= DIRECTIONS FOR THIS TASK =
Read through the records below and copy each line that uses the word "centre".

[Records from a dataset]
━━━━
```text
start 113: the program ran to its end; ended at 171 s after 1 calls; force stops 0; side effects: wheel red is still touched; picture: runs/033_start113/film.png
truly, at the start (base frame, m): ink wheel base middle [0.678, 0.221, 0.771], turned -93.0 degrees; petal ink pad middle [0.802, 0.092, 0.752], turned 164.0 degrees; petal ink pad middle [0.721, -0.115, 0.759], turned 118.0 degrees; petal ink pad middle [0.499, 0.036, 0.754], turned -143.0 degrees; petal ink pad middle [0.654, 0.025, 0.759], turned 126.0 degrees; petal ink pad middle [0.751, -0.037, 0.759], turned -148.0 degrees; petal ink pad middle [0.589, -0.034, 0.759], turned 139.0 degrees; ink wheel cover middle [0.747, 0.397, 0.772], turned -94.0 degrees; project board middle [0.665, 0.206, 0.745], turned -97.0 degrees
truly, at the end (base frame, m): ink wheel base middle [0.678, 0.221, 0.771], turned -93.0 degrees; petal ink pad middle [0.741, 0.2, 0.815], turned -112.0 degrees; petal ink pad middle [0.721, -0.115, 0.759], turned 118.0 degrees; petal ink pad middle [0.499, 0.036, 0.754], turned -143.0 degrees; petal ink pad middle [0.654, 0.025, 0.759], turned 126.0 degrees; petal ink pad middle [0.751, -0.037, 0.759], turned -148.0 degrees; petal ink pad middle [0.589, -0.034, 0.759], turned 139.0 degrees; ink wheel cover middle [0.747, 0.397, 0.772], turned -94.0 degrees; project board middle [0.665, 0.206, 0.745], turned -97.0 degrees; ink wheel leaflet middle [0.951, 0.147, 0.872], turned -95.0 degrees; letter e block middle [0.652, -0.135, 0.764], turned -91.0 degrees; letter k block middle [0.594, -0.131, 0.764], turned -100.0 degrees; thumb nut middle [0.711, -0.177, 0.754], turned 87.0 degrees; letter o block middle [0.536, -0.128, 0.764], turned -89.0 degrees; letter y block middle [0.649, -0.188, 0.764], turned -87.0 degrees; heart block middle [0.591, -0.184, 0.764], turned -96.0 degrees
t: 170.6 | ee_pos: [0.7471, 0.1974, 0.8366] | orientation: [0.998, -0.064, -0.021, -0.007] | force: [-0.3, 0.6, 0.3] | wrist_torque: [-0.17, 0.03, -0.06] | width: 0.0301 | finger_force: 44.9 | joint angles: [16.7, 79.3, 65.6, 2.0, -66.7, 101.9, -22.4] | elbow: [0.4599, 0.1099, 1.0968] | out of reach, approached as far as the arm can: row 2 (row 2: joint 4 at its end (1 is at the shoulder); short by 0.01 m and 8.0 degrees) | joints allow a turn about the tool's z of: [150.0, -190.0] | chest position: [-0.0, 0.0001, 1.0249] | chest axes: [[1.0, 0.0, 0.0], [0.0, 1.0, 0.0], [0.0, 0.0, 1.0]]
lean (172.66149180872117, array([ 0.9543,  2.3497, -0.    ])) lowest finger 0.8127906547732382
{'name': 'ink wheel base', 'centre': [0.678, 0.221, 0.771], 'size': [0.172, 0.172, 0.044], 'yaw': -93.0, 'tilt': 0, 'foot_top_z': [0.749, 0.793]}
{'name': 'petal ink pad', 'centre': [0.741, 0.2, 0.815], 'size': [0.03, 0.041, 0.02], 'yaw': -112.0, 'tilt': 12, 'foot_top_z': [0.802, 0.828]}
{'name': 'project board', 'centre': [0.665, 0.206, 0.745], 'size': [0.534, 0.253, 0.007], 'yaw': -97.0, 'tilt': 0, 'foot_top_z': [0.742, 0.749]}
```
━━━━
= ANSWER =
{'name': 'ink wheel base', 'centre': [0.678, 0.221, 0.771], 'size': [0.172, 0.172, 0.044], 'yaw': -93.0, 'tilt': 0, 'foot_top_z': [0.749, 0.793]}
{'name': 'petal ink pad', 'centre': [0.741, 0.2, 0.815], 'size': [0.03, 0.041, 0.02], 'yaw': -112.0, 'tilt': 12, 'foot_top_z': [0.802, 0.828]}
{'name': 'project board', 'centre': [0.665, 0.206, 0.745], 'size': [0.534, 0.253, 0.007], 'yaw': -97.0, 'tilt': 0, 'foot_top_z': [0.742, 0.749]}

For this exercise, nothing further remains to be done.